Диана колеблется, но ей нечего уже терять. Умереть она успеет, а спросить может лишь сейчас, когда ей мерещатся призраки мёртвых девушек и когда она не боится даже смерти. Она переводит взгляд на Артемию.

— Любишь ли ты меня? — спрашивает она и тут же задерживает дыхание, боясь спугнуть свой вопрос.

— Что? — Артемия смотрит ошарашенно, она явно говорила совершенно о другом.

Осмысляет вопрос, задумывается, расфокусировав взгляд, и Диана знает, что ещё немного — и она услышит насмешливое «нет». Ева за спиной Артемии уже растворилась, и уверенность в необходимости задать этот вопрос тает.

— Я бы хотела тебя полюбить, — отвечает Артемия, снова глядя Диане в глаза.

— Значит, — Диана едва не задыхается от удивления и лёгкой, притуплённой радости, — я могу попытаться…

«Завоевать, покорить тебя, заслужить твою любовь» — заканчивает уже мысленно. Слова штампованные, как приветствие в официальном письме, нарушили бы всю магию момента.

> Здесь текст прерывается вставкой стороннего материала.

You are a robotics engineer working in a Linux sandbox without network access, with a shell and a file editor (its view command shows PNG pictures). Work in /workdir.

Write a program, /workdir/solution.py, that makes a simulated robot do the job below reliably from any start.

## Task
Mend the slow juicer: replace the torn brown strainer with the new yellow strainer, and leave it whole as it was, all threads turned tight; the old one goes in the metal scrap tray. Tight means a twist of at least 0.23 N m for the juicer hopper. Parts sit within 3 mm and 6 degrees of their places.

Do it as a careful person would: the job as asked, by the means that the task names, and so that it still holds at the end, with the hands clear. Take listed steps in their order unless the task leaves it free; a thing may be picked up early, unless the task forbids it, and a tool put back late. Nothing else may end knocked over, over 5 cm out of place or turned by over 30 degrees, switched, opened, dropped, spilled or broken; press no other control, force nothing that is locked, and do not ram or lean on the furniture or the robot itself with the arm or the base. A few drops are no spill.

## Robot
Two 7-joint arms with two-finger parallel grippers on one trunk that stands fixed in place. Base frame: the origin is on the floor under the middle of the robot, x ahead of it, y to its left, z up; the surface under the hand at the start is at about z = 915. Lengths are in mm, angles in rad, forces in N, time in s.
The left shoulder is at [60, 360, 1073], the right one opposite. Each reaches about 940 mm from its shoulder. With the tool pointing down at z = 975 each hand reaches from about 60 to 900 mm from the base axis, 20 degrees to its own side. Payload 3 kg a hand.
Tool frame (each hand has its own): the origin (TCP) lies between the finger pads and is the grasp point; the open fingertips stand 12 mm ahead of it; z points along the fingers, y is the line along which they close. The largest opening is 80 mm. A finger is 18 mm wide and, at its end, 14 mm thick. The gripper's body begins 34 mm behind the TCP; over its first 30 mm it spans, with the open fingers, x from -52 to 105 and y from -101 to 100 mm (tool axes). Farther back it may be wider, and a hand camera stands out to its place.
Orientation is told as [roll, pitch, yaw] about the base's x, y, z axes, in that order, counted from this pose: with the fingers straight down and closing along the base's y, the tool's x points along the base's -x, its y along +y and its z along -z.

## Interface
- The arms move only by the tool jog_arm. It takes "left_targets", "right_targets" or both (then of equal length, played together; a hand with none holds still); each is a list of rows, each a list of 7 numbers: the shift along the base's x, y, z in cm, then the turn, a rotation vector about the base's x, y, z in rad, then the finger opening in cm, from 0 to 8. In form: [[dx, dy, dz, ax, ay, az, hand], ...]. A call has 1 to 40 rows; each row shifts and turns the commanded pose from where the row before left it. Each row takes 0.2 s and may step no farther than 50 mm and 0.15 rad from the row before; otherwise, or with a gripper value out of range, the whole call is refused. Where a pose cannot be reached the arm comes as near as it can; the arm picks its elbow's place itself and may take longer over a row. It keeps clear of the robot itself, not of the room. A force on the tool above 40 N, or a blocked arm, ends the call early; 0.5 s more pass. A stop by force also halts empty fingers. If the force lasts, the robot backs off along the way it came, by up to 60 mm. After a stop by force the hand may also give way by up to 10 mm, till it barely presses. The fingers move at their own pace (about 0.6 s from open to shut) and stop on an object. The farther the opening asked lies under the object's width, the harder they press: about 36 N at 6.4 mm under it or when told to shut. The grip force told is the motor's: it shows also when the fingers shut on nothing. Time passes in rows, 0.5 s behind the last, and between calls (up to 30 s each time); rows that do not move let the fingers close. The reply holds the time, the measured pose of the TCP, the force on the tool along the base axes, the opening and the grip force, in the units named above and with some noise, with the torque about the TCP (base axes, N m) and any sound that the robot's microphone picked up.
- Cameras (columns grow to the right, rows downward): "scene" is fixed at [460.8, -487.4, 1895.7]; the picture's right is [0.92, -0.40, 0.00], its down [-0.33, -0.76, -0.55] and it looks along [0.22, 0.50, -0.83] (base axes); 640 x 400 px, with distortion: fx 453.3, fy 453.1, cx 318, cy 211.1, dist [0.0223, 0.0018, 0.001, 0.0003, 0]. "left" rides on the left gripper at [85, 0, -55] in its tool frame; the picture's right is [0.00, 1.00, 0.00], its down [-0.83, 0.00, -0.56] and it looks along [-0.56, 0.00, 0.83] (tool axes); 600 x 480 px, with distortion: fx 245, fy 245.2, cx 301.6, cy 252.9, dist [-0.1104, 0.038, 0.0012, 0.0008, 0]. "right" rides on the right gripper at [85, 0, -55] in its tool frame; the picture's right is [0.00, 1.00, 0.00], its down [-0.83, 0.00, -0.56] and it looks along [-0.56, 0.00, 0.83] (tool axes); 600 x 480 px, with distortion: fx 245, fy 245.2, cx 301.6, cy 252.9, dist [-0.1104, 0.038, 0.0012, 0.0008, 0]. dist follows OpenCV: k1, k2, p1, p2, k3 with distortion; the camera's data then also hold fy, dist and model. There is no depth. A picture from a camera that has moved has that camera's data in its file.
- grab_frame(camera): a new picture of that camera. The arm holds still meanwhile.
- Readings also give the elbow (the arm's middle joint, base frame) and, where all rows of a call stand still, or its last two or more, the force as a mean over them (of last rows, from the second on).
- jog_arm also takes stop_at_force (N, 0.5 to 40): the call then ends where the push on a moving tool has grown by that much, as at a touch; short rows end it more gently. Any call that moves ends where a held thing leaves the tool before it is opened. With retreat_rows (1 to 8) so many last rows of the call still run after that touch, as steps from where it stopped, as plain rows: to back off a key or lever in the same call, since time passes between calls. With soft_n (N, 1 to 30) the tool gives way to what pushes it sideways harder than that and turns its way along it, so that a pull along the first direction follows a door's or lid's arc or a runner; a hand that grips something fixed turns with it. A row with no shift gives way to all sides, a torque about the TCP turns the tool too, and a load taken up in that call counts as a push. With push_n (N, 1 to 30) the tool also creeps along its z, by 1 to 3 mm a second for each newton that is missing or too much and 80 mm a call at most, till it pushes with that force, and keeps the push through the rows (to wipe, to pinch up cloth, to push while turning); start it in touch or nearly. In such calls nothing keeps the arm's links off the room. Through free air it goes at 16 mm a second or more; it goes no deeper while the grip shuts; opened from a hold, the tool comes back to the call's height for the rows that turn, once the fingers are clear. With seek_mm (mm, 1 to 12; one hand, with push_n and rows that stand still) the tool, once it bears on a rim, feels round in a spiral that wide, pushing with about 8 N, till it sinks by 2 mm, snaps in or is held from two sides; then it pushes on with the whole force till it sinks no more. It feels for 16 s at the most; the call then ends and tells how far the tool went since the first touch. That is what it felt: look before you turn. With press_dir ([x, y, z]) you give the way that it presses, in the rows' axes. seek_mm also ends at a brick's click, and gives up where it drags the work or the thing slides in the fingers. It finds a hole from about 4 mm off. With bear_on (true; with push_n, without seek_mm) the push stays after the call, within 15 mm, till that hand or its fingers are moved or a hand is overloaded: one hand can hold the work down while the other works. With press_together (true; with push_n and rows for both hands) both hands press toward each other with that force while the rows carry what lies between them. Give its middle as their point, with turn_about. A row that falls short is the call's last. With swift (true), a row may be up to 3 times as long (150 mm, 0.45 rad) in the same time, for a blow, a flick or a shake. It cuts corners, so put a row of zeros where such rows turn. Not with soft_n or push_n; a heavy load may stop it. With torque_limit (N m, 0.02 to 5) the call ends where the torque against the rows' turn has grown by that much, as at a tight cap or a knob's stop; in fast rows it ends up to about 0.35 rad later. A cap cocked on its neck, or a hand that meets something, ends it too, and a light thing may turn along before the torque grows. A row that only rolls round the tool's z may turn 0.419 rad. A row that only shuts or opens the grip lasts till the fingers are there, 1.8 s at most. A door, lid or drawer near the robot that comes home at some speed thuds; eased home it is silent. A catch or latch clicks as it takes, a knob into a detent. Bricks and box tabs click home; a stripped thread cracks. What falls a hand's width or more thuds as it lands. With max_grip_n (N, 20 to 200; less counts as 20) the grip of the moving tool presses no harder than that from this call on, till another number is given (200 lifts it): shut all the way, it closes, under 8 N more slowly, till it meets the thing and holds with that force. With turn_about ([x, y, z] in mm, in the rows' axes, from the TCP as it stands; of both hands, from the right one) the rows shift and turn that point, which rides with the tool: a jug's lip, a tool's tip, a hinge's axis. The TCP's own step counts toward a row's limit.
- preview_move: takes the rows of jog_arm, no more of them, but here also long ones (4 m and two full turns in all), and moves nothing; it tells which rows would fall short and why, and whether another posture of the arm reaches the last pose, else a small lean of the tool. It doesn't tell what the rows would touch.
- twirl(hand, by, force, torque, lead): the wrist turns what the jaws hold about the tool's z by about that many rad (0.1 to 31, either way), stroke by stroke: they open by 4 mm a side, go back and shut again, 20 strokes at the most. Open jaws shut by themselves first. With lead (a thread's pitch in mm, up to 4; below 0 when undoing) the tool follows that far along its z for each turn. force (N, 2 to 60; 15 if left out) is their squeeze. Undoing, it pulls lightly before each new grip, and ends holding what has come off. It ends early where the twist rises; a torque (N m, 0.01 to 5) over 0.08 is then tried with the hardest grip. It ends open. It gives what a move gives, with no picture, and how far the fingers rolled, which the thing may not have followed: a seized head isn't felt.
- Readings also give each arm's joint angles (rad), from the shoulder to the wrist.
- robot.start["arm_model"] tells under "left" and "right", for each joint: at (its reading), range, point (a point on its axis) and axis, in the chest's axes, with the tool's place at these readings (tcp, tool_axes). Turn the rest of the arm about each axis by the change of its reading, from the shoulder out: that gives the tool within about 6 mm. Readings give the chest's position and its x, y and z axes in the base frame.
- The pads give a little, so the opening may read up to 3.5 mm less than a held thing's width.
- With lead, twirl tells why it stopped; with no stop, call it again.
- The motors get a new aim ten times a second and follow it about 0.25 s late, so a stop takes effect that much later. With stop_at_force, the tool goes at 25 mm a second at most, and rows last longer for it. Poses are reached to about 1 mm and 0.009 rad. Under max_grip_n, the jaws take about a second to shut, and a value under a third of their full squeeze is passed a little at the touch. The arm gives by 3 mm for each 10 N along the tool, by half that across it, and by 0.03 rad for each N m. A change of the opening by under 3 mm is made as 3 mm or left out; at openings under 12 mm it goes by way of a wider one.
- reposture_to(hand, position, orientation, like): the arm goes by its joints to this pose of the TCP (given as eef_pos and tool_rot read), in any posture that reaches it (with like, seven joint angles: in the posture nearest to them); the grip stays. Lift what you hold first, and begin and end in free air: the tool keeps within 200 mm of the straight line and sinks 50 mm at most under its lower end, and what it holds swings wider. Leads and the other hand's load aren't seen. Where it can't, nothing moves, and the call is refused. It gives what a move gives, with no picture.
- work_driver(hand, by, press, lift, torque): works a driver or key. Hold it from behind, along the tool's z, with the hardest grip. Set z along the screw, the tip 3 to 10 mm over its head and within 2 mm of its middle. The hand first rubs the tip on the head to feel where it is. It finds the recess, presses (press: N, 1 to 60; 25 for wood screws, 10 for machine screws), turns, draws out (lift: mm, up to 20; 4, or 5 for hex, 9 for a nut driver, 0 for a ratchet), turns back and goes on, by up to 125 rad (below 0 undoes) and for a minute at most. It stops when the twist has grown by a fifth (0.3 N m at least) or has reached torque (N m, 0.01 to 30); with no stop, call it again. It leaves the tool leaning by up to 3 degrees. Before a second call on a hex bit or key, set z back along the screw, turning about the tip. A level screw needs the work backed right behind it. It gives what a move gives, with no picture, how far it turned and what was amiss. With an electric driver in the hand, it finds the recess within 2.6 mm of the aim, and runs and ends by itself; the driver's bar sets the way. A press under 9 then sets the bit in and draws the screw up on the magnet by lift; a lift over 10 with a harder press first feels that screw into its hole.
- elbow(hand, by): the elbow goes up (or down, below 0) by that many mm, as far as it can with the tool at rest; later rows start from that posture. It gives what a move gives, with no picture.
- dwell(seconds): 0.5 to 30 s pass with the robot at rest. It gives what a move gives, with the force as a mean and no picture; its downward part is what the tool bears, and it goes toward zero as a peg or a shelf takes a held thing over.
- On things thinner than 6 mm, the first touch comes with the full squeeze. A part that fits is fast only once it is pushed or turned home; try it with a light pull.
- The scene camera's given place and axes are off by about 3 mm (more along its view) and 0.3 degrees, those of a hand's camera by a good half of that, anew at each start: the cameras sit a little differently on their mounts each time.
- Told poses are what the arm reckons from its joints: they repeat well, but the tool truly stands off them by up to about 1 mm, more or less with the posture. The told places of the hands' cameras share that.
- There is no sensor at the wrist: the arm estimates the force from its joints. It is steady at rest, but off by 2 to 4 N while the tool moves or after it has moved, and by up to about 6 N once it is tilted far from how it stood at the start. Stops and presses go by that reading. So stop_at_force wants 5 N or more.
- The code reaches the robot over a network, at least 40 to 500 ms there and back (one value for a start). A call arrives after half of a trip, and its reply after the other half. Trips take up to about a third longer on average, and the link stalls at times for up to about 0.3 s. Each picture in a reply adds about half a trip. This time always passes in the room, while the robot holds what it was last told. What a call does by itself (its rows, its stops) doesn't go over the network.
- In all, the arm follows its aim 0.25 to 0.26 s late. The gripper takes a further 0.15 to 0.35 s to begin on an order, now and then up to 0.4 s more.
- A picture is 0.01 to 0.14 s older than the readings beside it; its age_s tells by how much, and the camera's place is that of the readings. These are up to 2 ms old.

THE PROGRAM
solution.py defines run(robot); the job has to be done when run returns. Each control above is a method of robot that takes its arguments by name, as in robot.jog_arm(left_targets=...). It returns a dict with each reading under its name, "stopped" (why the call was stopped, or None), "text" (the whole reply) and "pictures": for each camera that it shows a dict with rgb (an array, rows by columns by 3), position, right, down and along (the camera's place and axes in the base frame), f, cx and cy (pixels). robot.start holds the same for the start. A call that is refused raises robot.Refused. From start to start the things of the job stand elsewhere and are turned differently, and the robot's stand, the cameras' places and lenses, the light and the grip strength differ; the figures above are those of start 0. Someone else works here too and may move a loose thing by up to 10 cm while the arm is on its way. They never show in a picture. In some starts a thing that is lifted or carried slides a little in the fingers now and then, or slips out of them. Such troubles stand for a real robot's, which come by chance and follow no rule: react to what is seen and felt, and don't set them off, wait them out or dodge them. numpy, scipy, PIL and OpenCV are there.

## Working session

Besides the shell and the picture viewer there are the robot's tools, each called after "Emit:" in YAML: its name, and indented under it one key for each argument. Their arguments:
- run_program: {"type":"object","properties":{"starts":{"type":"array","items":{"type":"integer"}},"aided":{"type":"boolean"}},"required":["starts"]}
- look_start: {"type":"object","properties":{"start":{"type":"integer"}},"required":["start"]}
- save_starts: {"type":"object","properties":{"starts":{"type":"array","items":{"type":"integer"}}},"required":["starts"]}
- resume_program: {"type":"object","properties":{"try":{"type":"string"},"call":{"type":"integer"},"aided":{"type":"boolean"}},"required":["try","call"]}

— Я хотела бы попытаться вместе с тобой.

Это значит неожиданно много. Так много, что Диана не может объять всего сразу, и мысли перетекают одна в другую: «я ей небезразлична, я могу за неё побороться, я ей важна…» Вместе с тем этого всего недостаточно, она боялась именно такого исхода — переложить всё её существование на другую человеку. Додумать Диана не успевает. Слышится взрыв, звон разбитого стекла, и Диану, дрожащую не то вместе с домом, не то от потрясения, сжимает в своих объятиях Артемия. С такой силой, словно Диана начнёт вырываться и снова попытается убить себя. Но она уже не собирается убегать, вопреки всему, она снова хочет выжить, если у неё будет такая возможность.

— Если ты умрёшь, ты не узнаешь, сможем ли мы, — шепчет Артемия ей в ухо. — Так ты примешь такой вызов?

Диана сдавленно кивает. Это кажется таким глупым, что даже смешным, но пока у неё нет ничего другого, она готова сражаться за внимание женщины, рядом с которой выживала эти двенадцать дней.